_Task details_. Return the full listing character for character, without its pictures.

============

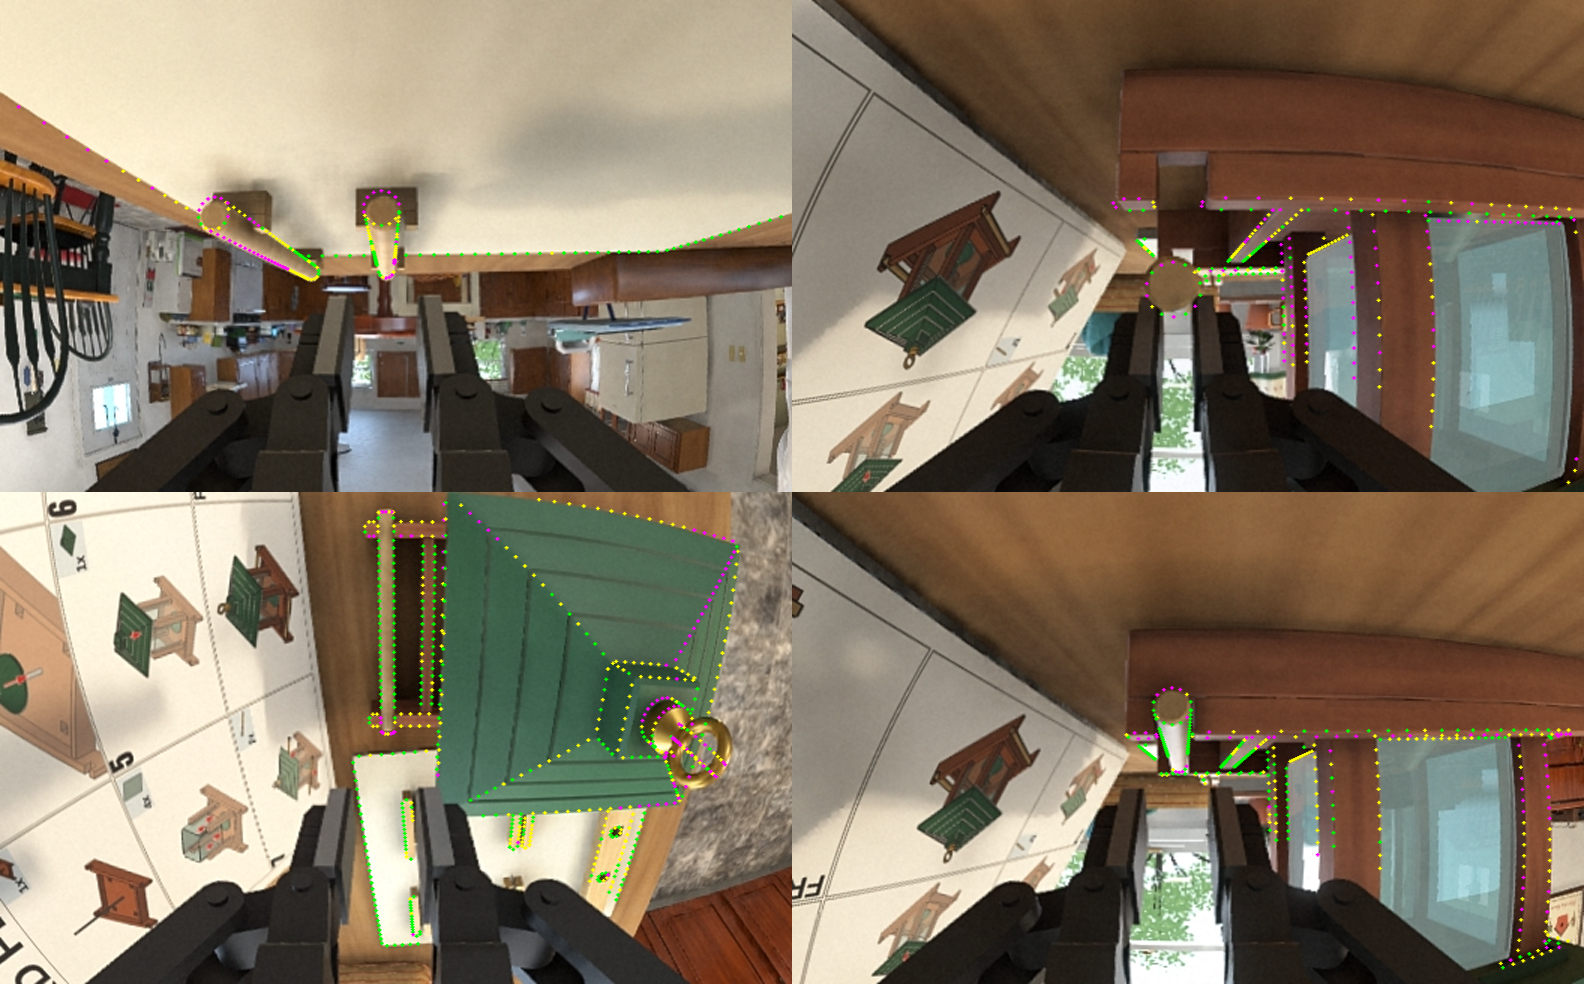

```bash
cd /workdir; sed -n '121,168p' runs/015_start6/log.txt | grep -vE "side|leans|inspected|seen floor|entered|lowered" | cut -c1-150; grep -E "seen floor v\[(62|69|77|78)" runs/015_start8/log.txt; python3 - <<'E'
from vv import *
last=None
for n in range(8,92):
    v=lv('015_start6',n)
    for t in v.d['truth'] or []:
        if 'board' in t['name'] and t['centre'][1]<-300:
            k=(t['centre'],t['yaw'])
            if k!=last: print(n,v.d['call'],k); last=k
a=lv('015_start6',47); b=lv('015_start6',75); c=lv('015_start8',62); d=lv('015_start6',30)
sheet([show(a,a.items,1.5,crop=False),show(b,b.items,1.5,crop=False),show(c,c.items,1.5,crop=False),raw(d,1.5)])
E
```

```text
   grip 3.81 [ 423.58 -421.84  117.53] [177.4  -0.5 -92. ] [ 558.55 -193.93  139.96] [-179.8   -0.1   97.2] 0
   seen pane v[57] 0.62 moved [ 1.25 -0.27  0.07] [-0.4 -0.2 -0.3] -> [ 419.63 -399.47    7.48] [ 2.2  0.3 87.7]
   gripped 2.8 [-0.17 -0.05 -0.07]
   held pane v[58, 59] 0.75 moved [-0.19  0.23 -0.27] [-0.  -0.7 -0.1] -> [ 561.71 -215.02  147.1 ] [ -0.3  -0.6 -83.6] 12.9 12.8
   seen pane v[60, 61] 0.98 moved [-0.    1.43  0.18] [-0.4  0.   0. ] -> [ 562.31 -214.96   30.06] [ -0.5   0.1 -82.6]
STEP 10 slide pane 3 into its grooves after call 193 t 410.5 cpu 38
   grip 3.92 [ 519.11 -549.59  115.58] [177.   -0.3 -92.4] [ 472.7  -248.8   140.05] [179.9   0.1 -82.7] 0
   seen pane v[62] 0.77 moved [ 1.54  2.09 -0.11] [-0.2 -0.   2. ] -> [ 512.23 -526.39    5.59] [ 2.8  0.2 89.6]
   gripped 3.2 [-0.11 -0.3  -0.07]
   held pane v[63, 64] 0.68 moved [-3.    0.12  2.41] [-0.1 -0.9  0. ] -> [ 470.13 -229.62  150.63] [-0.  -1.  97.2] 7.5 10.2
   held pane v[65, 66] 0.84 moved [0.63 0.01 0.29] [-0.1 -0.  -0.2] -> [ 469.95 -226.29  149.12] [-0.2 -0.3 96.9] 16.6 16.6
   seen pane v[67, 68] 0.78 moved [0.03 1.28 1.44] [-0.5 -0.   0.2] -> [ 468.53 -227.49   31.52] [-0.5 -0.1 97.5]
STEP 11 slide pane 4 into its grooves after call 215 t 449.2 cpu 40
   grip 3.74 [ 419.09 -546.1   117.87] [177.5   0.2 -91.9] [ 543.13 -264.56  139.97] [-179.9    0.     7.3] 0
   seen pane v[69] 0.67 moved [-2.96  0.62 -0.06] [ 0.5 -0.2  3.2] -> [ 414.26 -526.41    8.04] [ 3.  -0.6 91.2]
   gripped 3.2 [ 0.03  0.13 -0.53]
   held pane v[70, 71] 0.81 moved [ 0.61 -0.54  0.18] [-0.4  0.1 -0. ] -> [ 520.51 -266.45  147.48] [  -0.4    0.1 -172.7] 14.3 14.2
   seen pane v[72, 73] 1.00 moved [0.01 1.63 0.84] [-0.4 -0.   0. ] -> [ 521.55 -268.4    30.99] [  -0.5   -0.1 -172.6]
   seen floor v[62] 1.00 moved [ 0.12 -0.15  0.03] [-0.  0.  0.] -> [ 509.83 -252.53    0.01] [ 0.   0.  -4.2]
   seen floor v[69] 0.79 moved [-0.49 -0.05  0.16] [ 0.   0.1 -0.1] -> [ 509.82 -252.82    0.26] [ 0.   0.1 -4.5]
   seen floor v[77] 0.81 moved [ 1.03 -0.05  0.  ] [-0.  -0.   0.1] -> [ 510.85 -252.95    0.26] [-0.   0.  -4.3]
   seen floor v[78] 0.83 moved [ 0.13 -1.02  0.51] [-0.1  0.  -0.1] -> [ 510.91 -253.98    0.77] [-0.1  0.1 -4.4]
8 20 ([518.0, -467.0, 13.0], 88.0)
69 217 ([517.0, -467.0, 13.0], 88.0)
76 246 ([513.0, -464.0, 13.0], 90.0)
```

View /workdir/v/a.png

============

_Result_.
```bash
cd /workdir; sed -n '121,168p' runs/015_start6/log.txt | grep -vE "side|leans|inspected|seen floor|entered|lowered" | cut -c1-150; grep -E "seen floor v\[(62|69|77|78)" runs/015_start8/log.txt; python3 - <<'E'
from vv import *
last=None
for n in range(8,92):
    v=lv('015_start6',n)
    for t in v.d['truth'] or []:
        if 'board' in t['name'] and t['centre'][1]<-300:
            k=(t['centre'],t['yaw'])
            if k!=last: print(n,v.d['call'],k); last=k
a=lv('015_start6',47); b=lv('015_start6',75); c=lv('015_start8',62); d=lv('015_start6',30)
sheet([show(a,a.items,1.5,crop=False),show(b,b.items,1.5,crop=False),show(c,c.items,1.5,crop=False),raw(d,1.5)])
E
```

```text
   grip 3.81 [ 423.58 -421.84  117.53] [177.4  -0.5 -92. ] [ 558.55 -193.93  139.96] [-179.8   -0.1   97.2] 0
   seen pane v[57] 0.62 moved [ 1.25 -0.27  0.07] [-0.4 -0.2 -0.3] -> [ 419.63 -399.47    7.48] [ 2.2  0.3 87.7]
   gripped 2.8 [-0.17 -0.05 -0.07]
   held pane v[58, 59] 0.75 moved [-0.19  0.23 -0.27] [-0.  -0.7 -0.1] -> [ 561.71 -215.02  147.1 ] [ -0.3  -0.6 -83.6] 12.9 12.8
   seen pane v[60, 61] 0.98 moved [-0.    1.43  0.18] [-0.4  0.   0. ] -> [ 562.31 -214.96   30.06] [ -0.5   0.1 -82.6]
STEP 10 slide pane 3 into its grooves after call 193 t 410.5 cpu 38
   grip 3.92 [ 519.11 -549.59  115.58] [177.   -0.3 -92.4] [ 472.7  -248.8   140.05] [179.9   0.1 -82.7] 0
   seen pane v[62] 0.77 moved [ 1.54  2.09 -0.11] [-0.2 -0.   2. ] -> [ 512.23 -526.39    5.59] [ 2.8  0.2 89.6]
   gripped 3.2 [-0.11 -0.3  -0.07]
   held pane v[63, 64] 0.68 moved [-3.    0.12  2.41] [-0.1 -0.9  0. ] -> [ 470.13 -229.62  150.63] [-0.  -1.  97.2] 7.5 10.2
   held pane v[65, 66] 0.84 moved [0.63 0.01 0.29] [-0.1 -0.  -0.2] -> [ 469.95 -226.29  149.12] [-0.2 -0.3 96.9] 16.6 16.6
   seen pane v[67, 68] 0.78 moved [0.03 1.28 1.44] [-0.5 -0.   0.2] -> [ 468.53 -227.49   31.52] [-0.5 -0.1 97.5]
STEP 11 slide pane 4 into its grooves after call 215 t 449.2 cpu 40
   grip 3.74 [ 419.09 -546.1   117.87] [177.5   0.2 -91.9] [ 543.13 -264.56  139.97] [-179.9    0.     7.3] 0
   seen pane v[69] 0.67 moved [-2.96  0.62 -0.06] [ 0.5 -0.2  3.2] -> [ 414.26 -526.41    8.04] [ 3.  -0.6 91.2]
   gripped 3.2 [ 0.03  0.13 -0.53]
   held pane v[70, 71] 0.81 moved [ 0.61 -0.54  0.18] [-0.4  0.1 -0. ] -> [ 520.51 -266.45  147.48] [  -0.4    0.1 -172.7] 14.3 14.2
   seen pane v[72, 73] 1.00 moved [0.01 1.63 0.84] [-0.4 -0.   0. ] -> [ 521.55 -268.4    30.99] [  -0.5   -0.1 -172.6]
   seen floor v[62] 1.00 moved [ 0.12 -0.15  0.03] [-0.  0.  0.] -> [ 509.83 -252.53    0.01] [ 0.   0.  -4.2]
   seen floor v[69] 0.79 moved [-0.49 -0.05  0.16] [ 0.   0.1 -0.1] -> [ 509.82 -252.82    0.26] [ 0.   0.1 -4.5]
   seen floor v[77] 0.81 moved [ 1.03 -0.05  0.  ] [-0.  -0.   0.1] -> [ 510.85 -252.95    0.26] [-0.   0.  -4.3]
   seen floor v[78] 0.83 moved [ 0.13 -1.02  0.51] [-0.1  0.  -0.1] -> [ 510.91 -253.98    0.77] [-0.1  0.1 -4.4]
8 20 ([518.0, -467.0, 13.0], 88.0)
69 217 ([517.0, -467.0, 13.0], 88.0)
76 246 ([513.0, -464.0, 13.0], 90.0)
```

View /workdir/v/a.png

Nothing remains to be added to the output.